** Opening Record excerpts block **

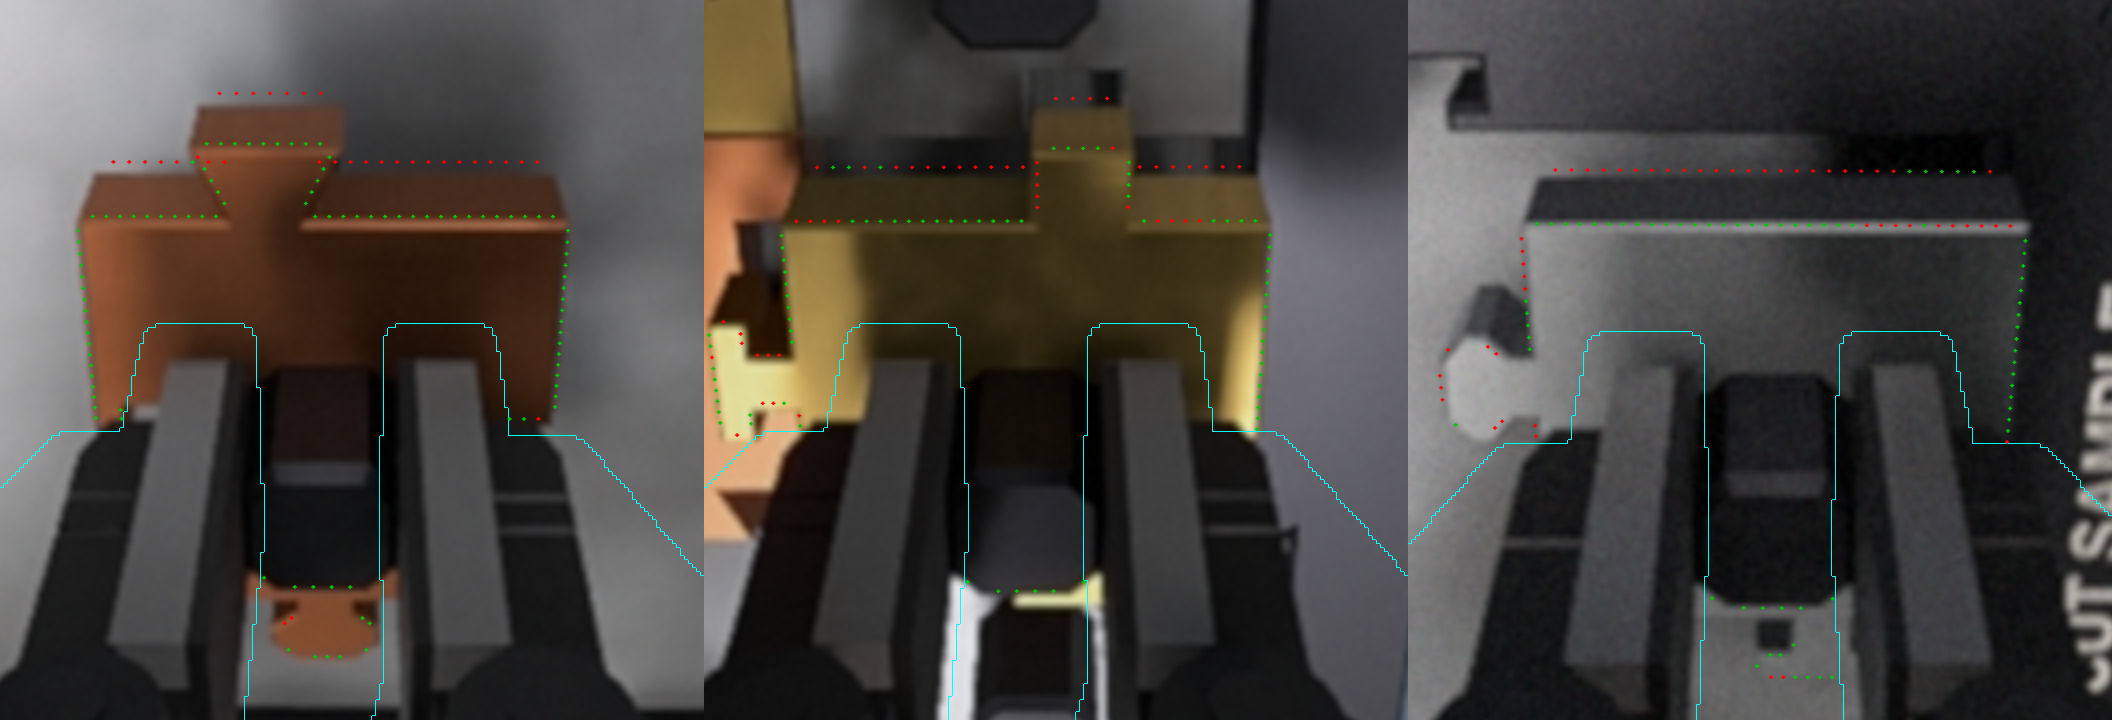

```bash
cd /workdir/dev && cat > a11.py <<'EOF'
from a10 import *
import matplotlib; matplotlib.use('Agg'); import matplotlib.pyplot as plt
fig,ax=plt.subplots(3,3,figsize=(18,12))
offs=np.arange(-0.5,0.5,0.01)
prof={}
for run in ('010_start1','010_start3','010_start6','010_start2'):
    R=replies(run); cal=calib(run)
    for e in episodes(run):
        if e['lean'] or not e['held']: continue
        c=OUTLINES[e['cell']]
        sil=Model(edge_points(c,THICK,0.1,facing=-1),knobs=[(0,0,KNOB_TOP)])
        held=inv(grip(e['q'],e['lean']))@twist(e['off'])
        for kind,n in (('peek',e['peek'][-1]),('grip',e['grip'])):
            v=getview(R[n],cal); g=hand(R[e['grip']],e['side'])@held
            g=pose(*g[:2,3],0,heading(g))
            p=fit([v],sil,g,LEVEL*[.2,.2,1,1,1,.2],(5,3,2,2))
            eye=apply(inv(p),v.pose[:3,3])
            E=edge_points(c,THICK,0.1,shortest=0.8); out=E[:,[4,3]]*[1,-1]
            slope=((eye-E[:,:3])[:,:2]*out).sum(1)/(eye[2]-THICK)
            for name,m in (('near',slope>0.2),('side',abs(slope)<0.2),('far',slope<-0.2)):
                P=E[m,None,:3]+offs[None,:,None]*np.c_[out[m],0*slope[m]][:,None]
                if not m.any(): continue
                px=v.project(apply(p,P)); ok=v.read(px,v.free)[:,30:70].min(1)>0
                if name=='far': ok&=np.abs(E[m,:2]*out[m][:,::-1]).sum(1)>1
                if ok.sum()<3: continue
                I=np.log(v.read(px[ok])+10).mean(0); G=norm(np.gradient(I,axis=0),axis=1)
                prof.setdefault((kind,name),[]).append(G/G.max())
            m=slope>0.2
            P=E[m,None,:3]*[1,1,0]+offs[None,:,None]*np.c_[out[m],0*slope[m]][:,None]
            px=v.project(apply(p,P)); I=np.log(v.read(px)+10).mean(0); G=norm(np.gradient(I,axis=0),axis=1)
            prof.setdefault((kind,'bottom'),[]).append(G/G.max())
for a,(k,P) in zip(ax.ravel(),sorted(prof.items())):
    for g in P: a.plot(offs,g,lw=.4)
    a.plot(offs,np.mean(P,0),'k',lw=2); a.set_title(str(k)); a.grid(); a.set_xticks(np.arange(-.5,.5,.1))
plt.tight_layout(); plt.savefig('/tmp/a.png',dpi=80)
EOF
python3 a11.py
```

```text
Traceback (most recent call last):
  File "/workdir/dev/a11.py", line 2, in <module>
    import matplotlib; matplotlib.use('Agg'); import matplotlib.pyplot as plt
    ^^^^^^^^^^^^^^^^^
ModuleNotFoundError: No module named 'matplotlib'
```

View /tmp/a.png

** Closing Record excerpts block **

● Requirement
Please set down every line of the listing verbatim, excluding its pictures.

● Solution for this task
```bash
cd /workdir/dev && cat > a11.py <<'EOF'
from a10 import *
import matplotlib; matplotlib.use('Agg'); import matplotlib.pyplot as plt
fig,ax=plt.subplots(3,3,figsize=(18,12))
offs=np.arange(-0.5,0.5,0.01)
prof={}
for run in ('010_start1','010_start3','010_start6','010_start2'):
    R=replies(run); cal=calib(run)
    for e in episodes(run):
        if e['lean'] or not e['held']: continue
        c=OUTLINES[e['cell']]
        sil=Model(edge_points(c,THICK,0.1,facing=-1),knobs=[(0,0,KNOB_TOP)])
        held=inv(grip(e['q'],e['lean']))@twist(e['off'])
        for kind,n in (('peek',e['peek'][-1]),('grip',e['grip'])):
            v=getview(R[n],cal); g=hand(R[e['grip']],e['side'])@held
            g=pose(*g[:2,3],0,heading(g))
            p=fit([v],sil,g,LEVEL*[.2,.2,1,1,1,.2],(5,3,2,2))
            eye=apply(inv(p),v.pose[:3,3])
            E=edge_points(c,THICK,0.1,shortest=0.8); out=E[:,[4,3]]*[1,-1]
            slope=((eye-E[:,:3])[:,:2]*out).sum(1)/(eye[2]-THICK)
            for name,m in (('near',slope>0.2),('side',abs(slope)<0.2),('far',slope<-0.2)):
                P=E[m,None,:3]+offs[None,:,None]*np.c_[out[m],0*slope[m]][:,None]
                if not m.any(): continue
                px=v.project(apply(p,P)); ok=v.read(px,v.free)[:,30:70].min(1)>0
                if name=='far': ok&=np.abs(E[m,:2]*out[m][:,::-1]).sum(1)>1
                if ok.sum()<3: continue
                I=np.log(v.read(px[ok])+10).mean(0); G=norm(np.gradient(I,axis=0),axis=1)
                prof.setdefault((kind,name),[]).append(G/G.max())
            m=slope>0.2
            P=E[m,None,:3]*[1,1,0]+offs[None,:,None]*np.c_[out[m],0*slope[m]][:,None]
            px=v.project(apply(p,P)); I=np.log(v.read(px)+10).mean(0); G=norm(np.gradient(I,axis=0),axis=1)
            prof.setdefault((kind,'bottom'),[]).append(G/G.max())
for a,(k,P) in zip(ax.ravel(),sorted(prof.items())):
    for g in P: a.plot(offs,g,lw=.4)
    a.plot(offs,np.mean(P,0),'k',lw=2); a.set_title(str(k)); a.grid(); a.set_xticks(np.arange(-.5,.5,.1))
plt.tight_layout(); plt.savefig('/tmp/a.png',dpi=80)
EOF
python3 a11.py
```

```text
Traceback (most recent call last):
  File "/workdir/dev/a11.py", line 2, in <module>
    import matplotlib; matplotlib.use('Agg'); import matplotlib.pyplot as plt
    ^^^^^^^^^^^^^^^^^
ModuleNotFoundError: No module named 'matplotlib'
```

View /tmp/a.png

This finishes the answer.